Companionship through the spiritual dryness

By Dan Heavenor

Where are you, God? This is a question that haunts all of us at different times in our lives, pastors included. Psalm 10:1 says, “Why, O Lord, do you stand far off? Why do you hide yourself in times of trouble?” We have all had those times when God seems completely uninterested and uninvolved, when our prayer is dry, when our relationship with Him seems empty and one-sided. For the pastor, this reality can be especially worrisome.

Pastors are supposed to help others who are struggling with God. But who helps the pastor? Who will listen to the pastor who is struggling to know God’s presence in their own life, whose prayer has become static and dead, who is questioning their spirituality in ways they never have before?
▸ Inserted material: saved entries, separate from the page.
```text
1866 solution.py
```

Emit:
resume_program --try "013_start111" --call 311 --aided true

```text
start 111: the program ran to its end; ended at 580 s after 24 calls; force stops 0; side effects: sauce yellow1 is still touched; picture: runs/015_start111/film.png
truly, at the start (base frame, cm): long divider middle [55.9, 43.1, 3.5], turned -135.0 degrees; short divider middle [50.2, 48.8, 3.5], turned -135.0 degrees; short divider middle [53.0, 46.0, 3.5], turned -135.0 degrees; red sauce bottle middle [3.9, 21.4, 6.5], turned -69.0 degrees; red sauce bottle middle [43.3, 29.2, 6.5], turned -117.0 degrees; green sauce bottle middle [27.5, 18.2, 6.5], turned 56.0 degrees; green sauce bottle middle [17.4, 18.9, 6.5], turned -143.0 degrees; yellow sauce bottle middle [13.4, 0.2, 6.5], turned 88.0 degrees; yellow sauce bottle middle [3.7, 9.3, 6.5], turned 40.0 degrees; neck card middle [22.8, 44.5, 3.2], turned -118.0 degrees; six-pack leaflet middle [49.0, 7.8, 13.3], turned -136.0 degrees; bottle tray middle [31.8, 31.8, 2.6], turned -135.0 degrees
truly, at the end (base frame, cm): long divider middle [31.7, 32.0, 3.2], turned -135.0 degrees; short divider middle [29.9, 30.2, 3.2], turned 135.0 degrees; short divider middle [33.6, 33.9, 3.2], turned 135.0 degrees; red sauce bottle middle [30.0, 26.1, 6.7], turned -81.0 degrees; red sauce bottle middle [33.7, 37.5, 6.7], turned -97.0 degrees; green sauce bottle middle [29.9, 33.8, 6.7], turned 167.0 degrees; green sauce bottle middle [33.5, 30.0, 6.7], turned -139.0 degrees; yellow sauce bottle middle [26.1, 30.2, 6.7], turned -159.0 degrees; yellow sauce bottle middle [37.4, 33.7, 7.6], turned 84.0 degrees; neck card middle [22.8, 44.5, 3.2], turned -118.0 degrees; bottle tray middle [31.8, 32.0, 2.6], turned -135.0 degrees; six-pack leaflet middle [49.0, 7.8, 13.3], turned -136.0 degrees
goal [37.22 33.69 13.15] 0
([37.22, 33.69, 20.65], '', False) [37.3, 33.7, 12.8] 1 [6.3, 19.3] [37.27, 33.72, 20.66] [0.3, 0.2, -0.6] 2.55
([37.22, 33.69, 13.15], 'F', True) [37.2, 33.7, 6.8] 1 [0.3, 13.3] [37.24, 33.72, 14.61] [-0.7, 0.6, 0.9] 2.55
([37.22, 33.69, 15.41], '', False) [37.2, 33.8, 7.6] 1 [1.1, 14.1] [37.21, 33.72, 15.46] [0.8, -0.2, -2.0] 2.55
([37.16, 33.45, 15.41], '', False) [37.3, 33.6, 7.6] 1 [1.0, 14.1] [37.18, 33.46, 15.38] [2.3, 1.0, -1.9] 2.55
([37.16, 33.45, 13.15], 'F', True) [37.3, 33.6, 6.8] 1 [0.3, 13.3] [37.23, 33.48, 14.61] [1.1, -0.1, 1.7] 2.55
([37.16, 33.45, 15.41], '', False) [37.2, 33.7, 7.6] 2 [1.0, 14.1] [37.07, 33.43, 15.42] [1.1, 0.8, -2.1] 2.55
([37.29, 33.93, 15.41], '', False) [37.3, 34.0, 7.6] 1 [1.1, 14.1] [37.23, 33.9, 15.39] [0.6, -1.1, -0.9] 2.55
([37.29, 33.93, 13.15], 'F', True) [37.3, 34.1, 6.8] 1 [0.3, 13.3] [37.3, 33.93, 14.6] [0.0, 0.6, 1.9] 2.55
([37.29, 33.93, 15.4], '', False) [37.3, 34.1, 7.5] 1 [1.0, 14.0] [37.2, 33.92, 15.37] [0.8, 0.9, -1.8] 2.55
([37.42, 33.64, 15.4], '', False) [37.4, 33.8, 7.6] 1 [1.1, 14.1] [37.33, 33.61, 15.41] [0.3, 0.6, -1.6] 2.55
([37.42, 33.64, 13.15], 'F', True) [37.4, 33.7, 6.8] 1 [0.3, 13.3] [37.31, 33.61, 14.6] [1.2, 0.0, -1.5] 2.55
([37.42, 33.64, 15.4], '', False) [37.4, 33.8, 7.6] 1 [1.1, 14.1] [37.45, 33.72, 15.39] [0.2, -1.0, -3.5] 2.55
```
One can read books, listen to worship music, try many things, but what is really needed is someone who will listen prayerfully and attentively to our heart, our questions, our fears, our loneliness, our cries of brokenness and abandonment, and help us discern the Spirit, to know His love and to simply be with us as we stumble along our own spiritual journey.

The ministry of spiritual direction is a ministry of companionship: one person walking with another, listening for the movements and presence of the Spirit in the actual day-to-day life of the other. It is not primarily about learning. It is not about “solving our problems.” It is about the encounter with God. It is a focused relationship that seeks to open us up to the reality of His presence, to receive His immense love and help us respond. We can often see well how the Lord is moving in someone else and inviting them into greater intimacy. To see the same in ourselves can often be elusive. Spiritual direction can be beneficial as we walk through spiritual dryness and darkness but can also be helpful through the more regular and “everydayness” of our spiritual lives. We were not meant to walk the spiritual journey alone. We all need companions along the way.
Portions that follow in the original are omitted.